L'adjudication avait donc été faite par une autorité incompétente. Toutefois,
l'annulation ex tunc de l'ensemble de la procédure de passation serait
disproportionnée, d'autant que l'autorité compétente - les CFF - y avait déjà
participé et que les prescriptions de procédure étaient, à ce stade,
similaires en droit fédéral et cantonal. Les CFF devraient réévaluer la
candidature de Coranne sur la base du droit fédéral. Il appartiendrait
également au DAEL et aux CFF d'examiner l'opportunité de procéder de même à
l'égard des autres candidatures, la commission ne pouvant rendre une décision
d'annulation erga omnes.
Le même jour, la commission a rendu, sur recours du Groupe Coranne, une
décision identique concernant le lot n° 5 du projet CEVA (tunnel de Champel).

D.
Par acte du 11 juillet 2003, complété le 10 septembre 2003, le canton de
Genève, représenté par son Conseil d'Etat, forme une réclamation de droit
public par laquelle il demande au Tribunal fédéral de constater que les
décisions de la commission, ainsi que l'art. 2c OMP, violent la répartition
constitutionnelle des compétences entre Confédération et cantons. Il demande
une interprétation de l'art. 2c OMP selon laquelle l'adjudicateur principal
n'est pas exclusivement celui qui assume la plus grande part de financement,
mais celui qui dispose d'un intérêt prépondérant à la réalisation du projet,
et sous réserve des conventions contraires. Dans son premier mémoire, le
canton de Genève renonce à l'annulation de la décision attaquée, alors que
dans le second, il requiert l'annulation des décisions de la commission avec
effet dès le prononcé du Tribunal fédéral.
Le même jour, le canton de Genève a formé une dénonciation auprès du Conseil
fédéral, en concluant à une modification de l'art. 2c OMP, ou à une
intervention auprès de la commission afin de sanctionner son interprétation
de cette disposition. Il se plaint d'une violation des principes de
séparation des pouvoirs, de proportionnalité et de l'exigence de
coordination, ainsi que d'inopportunité. Le 19 décembre 2003, le Conseil
fédéral a décidé de ne pas entrer en matière sur cette dénonciation (JAAC
68/2004 n° 46 p. 571).
Le Conseil fédéral conclut à l'irrecevabilité de la réclamation de droit
public, subsidiairement à son rejet. Le Groupe Coranne et les CFF n'ont pas
été invités à se déterminer.

Le Tribunal fédéral considère en droit:

1.
Le Tribunal fédéral examine d'office et avec une pleine cognition si et, le
cas échéant, dans quelle mesure la présente réclamation de droit public est
recevable (ATF 109 Ib 285 consid. 1 p. 287).

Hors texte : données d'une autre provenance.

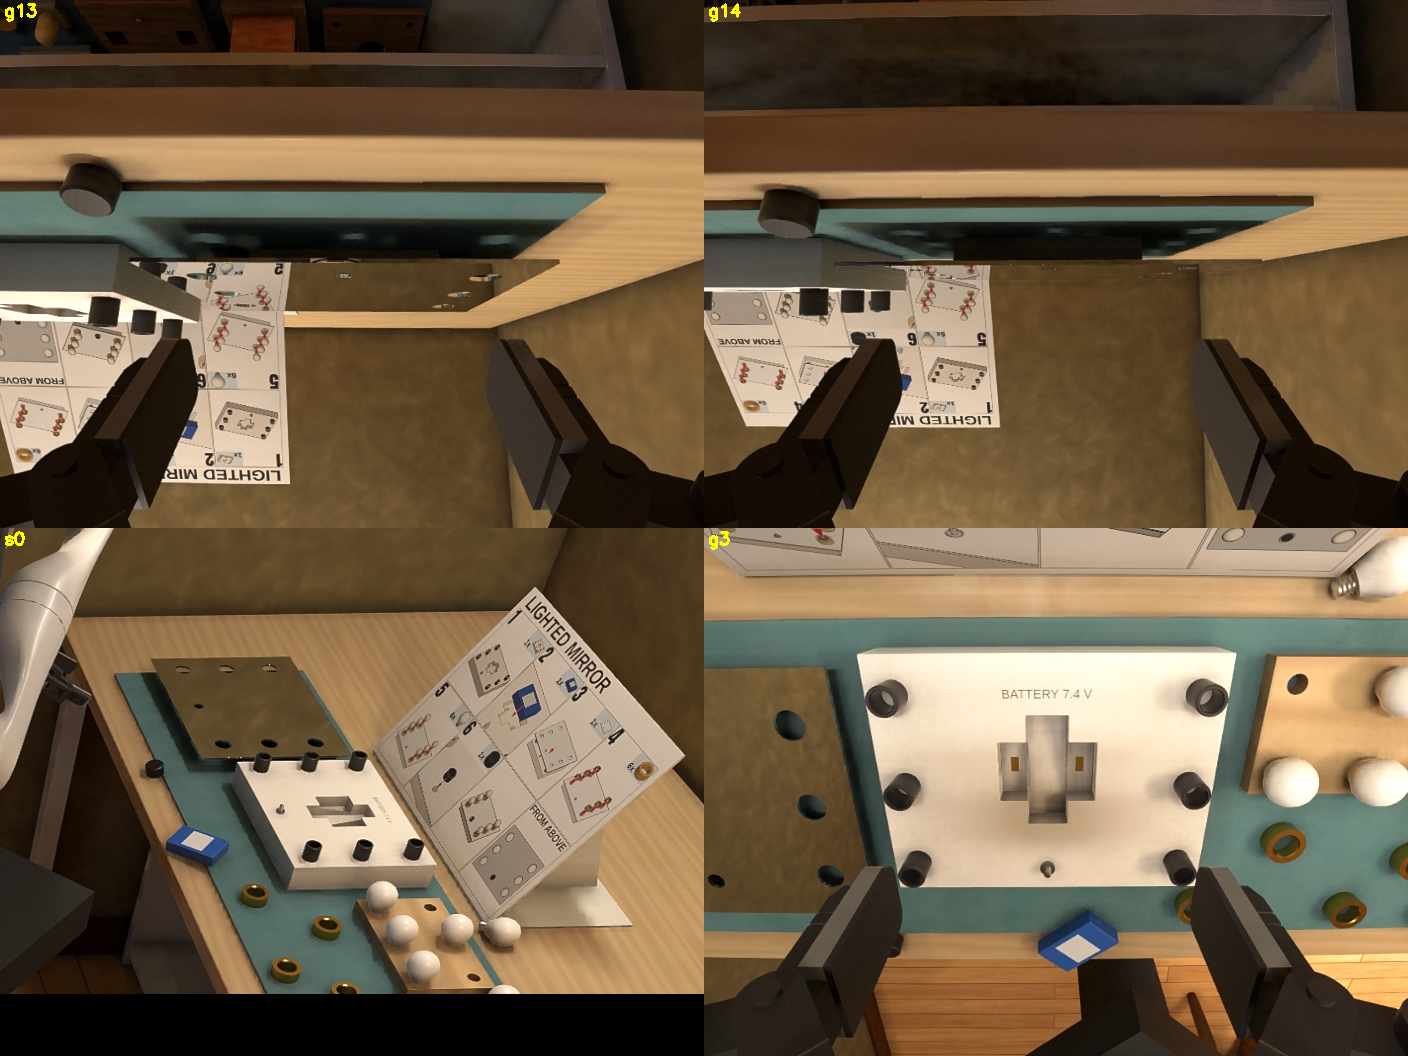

1.1 Selon les art. 189 al. 1 let. d Cst. et 83 let. a OJ, la voie de la
réclamation de droit public est ouverte pour les conflits de compétence entre
autorités fédérales d'une part et autorités cantonales d'autre part. Cette
voie de droit est ainsi ouverte lorsqu'il y a désaccord entre un canton et la
Confédération au sujet de la délimitation de leurs attributions respectives,
qu'il s'agisse d'un conflit de compétence positif ou négatif (ATF 129 I 419
consid. 1 p. 421). En l'occurrence, le conflit est positif, puisque le canton
de Genève dispute à la Confédération le droit de réglementer un marché
public; le conflit porte tant sur le droit applicable que sur l'autorité
adjudicatrice ainsi que, par voie de conséquence, sur l'autorité de recours
compétente.

1.2 Pour le Conseil fédéral, il s'agirait d'un simple problème
d'interprétation de l'art. 2c OMP; le canton de Genève ne contesterait pas
véritablement la compétence de la Confédération pour réglementer les marchés
en cause. La voie de la réclamation de droit public ne serait pas ouverte
chaque fois qu'un canton conteste l'interprétation d'une disposition fédérale
par une autorité fédérale de recours.
Même s'il est apparu à l'occasion d'une décision concrète de la commission
fédérale et réside en partie dans l'interprétation d'une disposition
fédérale, le présent litige ne se rapporte pas moins à un problème de
compétence. Le contenu de l'art. 2c OMP, ainsi que son interprétation
(notamment la détermination de l'adjudicateur principal en cas d'adjudication
commune) sont certes contestés, en tant que l'application du droit fédéral
serait indûment favorisée. Le conflit ne se limite toutefois pas à une simple
question d'application du droit fédéral (cf. ATF 103 Ib 247 consid. 1 p.
248-249), car le canton de Genève conteste également la compétence de la
Confédération pour adopter une norme de conflit telle que celle qui figure à
l'art. 2c OMP. Dans la mesure où elle vise à résoudre un tel conflit, la
réclamation est en soi recevable.
Le canton de Genève dispose d'un intérêt juridique évident au règlement du
différend qui l'oppose à la Confédération, non seulement dans le marché en
cause (à l'égard duquel les conclusions en annulation sont d'ailleurs
limitées), mais aussi en prévision d'adjudications futures. Même si elle est
en relation avec une décision concrète - contre laquelle il n'existe,
conformément à l'art. 27 de la loi fédérale du 16 décembre 1994 sur les
marchés publies (LMP; RS 172.056.1), aucun recours -, la réclamation n'est
soumise à aucun délai (ATF 74 I 29); tant l'écriture originale que son
complément du 10 septembre 2003 sont donc recevables.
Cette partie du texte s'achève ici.